PGT-A
◆What is PGT-A?
Preimplantation Genetic Testing for Aneuploidy (PGT-A) is a test in infertility treatment that examines chromosomal abnormalities in fertilized eggs after in vitro fertilization, selects embryos without abnormalities for uterine transplantation, and prevents miscarriages due to abnormalities in chromosome number.
Initially, the FISH method was used, but it had limitations and a limited success rate. Subsequently, the CGH method was introduced, allowing for the examination of all 24 chromosomes using microarrays. Recently, methods using NGS have also emerged, allowing for the detection of mosaic embryos in early-stage embryos. PGT-A is also called Preimplantation Genetic Screening (PGS), screening 23 pairs of chromosomes, providing valuable information to IVF researchers.
One of the causes of failure in infertility treatment is the increased possibility of aneuploidy with age. Chromosomal abnormalities are the most common cause of infertility treatment failure, with the percentage increasing with age, reported in over 60% of blastocysts at age 40 and over 80% at age 43.
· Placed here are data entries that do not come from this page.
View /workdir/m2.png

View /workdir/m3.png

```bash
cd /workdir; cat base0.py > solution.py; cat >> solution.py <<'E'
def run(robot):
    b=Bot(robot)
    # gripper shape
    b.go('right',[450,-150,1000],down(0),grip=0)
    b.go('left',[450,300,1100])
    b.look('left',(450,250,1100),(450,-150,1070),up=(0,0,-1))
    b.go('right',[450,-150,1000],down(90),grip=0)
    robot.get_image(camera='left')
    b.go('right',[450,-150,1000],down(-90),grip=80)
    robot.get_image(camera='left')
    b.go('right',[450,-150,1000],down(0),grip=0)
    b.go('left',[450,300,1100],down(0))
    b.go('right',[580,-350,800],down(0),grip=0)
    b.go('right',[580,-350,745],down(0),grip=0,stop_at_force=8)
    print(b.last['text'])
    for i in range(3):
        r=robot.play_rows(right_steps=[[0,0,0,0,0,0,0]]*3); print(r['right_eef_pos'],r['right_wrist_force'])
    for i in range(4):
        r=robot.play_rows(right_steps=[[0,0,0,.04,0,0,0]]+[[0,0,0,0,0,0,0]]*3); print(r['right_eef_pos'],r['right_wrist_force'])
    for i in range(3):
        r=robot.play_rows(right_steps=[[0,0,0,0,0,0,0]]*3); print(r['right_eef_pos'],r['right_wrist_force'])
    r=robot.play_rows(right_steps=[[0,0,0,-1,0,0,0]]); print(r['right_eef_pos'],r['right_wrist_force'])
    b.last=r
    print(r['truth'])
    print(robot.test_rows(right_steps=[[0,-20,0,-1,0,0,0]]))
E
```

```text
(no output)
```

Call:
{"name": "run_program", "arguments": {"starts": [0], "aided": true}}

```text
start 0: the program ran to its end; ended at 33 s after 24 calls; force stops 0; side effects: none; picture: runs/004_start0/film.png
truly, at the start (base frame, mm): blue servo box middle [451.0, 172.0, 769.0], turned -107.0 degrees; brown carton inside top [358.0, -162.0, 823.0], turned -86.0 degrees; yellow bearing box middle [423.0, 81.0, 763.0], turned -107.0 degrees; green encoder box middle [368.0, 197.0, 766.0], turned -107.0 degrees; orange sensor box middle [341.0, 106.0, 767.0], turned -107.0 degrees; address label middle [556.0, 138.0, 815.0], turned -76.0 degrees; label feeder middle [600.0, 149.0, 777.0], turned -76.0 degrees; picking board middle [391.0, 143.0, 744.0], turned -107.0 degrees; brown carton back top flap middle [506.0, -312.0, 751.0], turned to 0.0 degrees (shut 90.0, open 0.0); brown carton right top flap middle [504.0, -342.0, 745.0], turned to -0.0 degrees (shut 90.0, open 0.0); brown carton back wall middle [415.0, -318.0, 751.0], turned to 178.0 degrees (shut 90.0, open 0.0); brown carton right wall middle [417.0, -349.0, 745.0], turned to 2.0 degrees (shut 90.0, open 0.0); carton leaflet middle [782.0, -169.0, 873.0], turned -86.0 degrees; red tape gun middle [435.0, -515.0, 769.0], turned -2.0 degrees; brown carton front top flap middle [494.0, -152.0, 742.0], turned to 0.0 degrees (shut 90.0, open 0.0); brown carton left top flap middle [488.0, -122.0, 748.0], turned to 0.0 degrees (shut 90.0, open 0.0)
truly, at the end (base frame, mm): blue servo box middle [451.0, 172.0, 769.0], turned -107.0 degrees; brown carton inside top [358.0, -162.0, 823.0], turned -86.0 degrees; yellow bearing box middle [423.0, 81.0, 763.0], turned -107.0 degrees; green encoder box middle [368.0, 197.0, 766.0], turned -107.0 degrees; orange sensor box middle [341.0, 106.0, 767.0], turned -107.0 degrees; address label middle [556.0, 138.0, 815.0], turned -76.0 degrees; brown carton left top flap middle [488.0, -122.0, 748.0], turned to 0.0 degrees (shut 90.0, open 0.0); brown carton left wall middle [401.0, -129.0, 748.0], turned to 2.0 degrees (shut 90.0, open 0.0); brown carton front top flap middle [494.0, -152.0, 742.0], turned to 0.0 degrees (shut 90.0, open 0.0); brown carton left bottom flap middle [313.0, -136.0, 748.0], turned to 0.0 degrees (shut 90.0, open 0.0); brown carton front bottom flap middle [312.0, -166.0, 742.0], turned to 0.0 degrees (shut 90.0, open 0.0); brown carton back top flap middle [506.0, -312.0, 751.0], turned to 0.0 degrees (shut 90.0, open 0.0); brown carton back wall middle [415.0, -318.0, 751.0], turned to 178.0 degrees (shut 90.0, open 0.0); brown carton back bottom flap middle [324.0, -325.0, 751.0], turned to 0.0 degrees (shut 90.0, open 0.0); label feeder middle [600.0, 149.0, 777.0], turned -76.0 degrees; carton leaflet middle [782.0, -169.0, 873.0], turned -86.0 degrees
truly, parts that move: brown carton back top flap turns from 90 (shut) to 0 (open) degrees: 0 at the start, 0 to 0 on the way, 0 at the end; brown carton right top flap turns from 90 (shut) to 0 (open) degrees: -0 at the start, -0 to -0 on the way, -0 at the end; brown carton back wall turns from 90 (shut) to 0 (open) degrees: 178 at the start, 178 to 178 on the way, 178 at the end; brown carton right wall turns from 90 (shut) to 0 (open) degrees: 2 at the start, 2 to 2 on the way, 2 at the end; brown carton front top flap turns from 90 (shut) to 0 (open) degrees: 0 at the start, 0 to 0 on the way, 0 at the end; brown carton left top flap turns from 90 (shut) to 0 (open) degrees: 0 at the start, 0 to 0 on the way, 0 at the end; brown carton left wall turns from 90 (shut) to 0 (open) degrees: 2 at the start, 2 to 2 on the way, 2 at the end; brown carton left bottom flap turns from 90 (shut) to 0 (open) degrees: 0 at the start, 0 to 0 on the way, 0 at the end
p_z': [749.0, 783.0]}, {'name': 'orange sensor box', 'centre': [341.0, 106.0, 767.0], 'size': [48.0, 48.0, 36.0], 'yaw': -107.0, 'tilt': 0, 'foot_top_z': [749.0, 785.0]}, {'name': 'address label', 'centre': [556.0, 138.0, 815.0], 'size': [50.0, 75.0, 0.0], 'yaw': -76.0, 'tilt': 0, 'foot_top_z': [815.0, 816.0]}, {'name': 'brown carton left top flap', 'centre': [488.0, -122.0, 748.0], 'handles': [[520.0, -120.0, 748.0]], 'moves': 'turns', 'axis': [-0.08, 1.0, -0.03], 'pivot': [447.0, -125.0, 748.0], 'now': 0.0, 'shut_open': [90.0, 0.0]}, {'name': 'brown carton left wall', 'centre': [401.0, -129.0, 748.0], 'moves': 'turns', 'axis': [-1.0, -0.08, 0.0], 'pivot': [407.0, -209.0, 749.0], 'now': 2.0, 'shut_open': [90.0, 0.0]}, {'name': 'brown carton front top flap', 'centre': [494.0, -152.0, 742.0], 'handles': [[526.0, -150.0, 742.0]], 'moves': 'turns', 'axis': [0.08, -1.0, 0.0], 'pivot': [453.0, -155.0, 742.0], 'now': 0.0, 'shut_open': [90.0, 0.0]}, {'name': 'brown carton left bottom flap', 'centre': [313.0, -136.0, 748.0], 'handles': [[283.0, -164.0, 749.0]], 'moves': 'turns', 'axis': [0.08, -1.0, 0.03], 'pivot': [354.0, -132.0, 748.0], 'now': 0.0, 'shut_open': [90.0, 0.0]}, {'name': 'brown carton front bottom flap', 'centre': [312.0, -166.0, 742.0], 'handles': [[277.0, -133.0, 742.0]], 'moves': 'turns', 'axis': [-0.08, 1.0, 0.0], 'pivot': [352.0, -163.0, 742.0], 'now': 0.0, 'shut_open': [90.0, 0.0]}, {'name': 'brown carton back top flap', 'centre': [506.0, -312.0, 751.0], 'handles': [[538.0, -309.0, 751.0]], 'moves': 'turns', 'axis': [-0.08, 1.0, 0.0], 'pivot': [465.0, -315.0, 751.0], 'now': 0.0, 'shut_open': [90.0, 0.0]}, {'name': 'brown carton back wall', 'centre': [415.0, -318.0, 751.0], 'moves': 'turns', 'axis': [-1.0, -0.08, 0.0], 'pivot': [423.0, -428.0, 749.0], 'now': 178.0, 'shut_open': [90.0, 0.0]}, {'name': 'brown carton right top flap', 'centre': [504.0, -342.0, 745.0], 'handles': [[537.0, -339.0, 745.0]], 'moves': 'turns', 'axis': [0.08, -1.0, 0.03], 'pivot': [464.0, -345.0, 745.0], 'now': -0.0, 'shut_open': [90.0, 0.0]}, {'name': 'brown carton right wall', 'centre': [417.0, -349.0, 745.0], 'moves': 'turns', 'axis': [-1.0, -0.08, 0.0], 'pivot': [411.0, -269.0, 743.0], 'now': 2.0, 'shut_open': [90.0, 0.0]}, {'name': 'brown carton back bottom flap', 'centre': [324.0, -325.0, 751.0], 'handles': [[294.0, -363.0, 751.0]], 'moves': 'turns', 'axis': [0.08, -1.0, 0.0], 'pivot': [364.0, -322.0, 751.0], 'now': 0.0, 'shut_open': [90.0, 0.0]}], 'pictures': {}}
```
Transplanting embryos with chromosomal abnormalities may lead to difficulties in implantation, miscarriage, and fetal growth arrest, causing patients undergoing infertility treatment to face individual concerns.
"Why limit the scope of PGT-A testing?" Quoted from https://www.jsog.or.jp/activity/pdf/pgt-a_shiryo01.pdf
◆Advantages and Disadvantages
Advantages
- Reduced miscarriage risk and increased pregnancy rate
Evaluating the number of chromosomes in embryos before transplantation reduces the risk of miscarriage by excluding aneuploid blastocysts. Implantation of normal embryos improves the pregnancy rate. - Low miscarriage rate and shortened time
The miscarriage rate per pregnancy decreases, reducing unnecessary transplants and potentially shortening the time to pregnancy. - Reduced physical and psychological burden
There is a high potential to reduce the physical and psychological burden associated with miscarriage.
Disadvantages
- Damage to embryos due to cell collection
Damage to blastocysts due to cell collection may reduce the pregnancy rate. - Difficulty in transplanting early-stage embryos
Culturing blastocysts is necessary for testing, making it impossible to transplant early-stage embryos. Transplantation becomes difficult if there are many aneuploid embryos, leading to potential psychological damage. - Possible difficulty in implantation and miscarriage due to damage
Damage during embryo biopsy may result in difficulty in implantation, miscarriage, and potential effects on the child. - Unsuccessful testing or insufficient embryos for transplantation
There is a possibility of unsuccessful testing or no embryos available for transplantation, requiring consideration of the false positive rate. - Inability to determine abnormalities and miscarriage risk
Abnormalities such as triploidy and tetraploidy cannot be detected, and even with a normal diagnosis, there is a risk of miscarriage. - Impact of increased pregnancy rates on retrieval rates
Even with increased pregnancy rates per embryo transfer, there may be no significant difference in pregnancy rates per retrieval.
◆Testing Method
① Progress to the blastocyst stage on the 5th day after fertilization.
② At the blastocyst stage, the embryo has divided into dozens of cells, and a few (3-5) of these cells are removed for DNA and chromosome testing.
③ During testing, embryo growth continues, so freezing is used to stop growth. Normal blastocysts are identified based on PGS results, thawed, and then transplanted.